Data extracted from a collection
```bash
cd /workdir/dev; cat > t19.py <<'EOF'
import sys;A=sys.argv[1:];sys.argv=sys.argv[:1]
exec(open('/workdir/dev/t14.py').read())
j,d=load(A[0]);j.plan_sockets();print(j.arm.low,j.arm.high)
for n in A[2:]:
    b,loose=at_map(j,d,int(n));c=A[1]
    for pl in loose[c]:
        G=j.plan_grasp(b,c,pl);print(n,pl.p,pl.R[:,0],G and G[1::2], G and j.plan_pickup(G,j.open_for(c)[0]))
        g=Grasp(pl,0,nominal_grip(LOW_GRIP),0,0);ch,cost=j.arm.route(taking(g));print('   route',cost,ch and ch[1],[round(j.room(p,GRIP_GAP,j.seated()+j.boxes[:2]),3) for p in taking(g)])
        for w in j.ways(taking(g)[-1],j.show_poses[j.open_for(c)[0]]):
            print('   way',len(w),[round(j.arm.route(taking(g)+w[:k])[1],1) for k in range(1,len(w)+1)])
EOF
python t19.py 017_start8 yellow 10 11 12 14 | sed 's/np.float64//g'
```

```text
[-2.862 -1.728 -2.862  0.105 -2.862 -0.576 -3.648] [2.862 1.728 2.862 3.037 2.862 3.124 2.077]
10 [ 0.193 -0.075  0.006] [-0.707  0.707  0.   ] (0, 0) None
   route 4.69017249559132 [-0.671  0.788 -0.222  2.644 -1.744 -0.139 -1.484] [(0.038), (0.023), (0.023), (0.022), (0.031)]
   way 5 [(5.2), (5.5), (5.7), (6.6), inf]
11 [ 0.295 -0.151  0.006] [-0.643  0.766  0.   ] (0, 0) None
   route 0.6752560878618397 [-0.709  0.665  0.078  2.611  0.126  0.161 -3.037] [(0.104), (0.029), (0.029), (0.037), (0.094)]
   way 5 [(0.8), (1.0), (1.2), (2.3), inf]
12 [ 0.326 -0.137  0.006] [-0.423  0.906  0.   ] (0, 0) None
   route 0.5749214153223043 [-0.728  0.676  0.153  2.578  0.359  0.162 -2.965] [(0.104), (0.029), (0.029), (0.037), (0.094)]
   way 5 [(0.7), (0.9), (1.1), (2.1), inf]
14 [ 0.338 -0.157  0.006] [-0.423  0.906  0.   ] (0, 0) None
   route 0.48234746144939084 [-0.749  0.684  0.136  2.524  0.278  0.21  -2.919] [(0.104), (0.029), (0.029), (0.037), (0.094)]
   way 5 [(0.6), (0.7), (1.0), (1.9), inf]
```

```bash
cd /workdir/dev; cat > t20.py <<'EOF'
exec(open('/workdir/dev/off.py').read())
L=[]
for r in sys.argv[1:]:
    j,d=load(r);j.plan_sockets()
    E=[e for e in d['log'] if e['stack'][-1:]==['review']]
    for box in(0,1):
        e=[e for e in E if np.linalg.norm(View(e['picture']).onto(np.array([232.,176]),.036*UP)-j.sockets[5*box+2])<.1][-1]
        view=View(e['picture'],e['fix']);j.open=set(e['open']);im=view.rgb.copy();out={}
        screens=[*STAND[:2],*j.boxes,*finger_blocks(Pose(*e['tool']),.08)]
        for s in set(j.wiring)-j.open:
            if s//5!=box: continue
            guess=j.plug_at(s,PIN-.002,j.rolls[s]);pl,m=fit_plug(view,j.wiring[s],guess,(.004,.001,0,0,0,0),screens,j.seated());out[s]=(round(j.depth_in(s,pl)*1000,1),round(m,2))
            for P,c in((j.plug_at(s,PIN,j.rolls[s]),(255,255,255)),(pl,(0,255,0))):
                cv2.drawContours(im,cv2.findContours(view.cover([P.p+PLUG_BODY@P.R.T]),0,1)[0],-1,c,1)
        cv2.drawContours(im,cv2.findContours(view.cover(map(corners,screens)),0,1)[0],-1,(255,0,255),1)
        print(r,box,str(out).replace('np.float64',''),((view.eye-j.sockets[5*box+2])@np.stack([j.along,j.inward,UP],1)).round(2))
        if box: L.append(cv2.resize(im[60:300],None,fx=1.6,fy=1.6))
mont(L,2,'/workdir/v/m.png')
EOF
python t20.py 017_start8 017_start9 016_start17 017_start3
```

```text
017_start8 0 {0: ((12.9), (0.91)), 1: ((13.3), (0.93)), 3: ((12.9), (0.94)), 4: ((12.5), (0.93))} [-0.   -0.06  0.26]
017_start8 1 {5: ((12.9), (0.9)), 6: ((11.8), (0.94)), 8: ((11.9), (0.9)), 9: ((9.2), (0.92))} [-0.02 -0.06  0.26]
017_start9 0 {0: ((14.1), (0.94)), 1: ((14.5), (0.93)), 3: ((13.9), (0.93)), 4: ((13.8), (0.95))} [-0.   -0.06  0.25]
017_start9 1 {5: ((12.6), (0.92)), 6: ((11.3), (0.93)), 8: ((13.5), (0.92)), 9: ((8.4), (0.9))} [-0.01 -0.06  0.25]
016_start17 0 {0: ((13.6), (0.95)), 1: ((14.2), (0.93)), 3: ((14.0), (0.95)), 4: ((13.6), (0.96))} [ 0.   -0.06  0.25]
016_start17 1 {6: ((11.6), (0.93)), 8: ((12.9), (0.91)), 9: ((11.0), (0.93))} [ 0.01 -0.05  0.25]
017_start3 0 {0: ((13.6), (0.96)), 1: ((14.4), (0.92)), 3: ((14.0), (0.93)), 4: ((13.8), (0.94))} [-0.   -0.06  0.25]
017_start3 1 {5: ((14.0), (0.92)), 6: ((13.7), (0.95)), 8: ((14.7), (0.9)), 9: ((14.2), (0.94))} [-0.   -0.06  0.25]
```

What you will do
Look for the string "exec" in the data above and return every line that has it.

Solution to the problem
exec(open('/workdir/dev/t14.py').read())
exec(open('/workdir/dev/off.py').read())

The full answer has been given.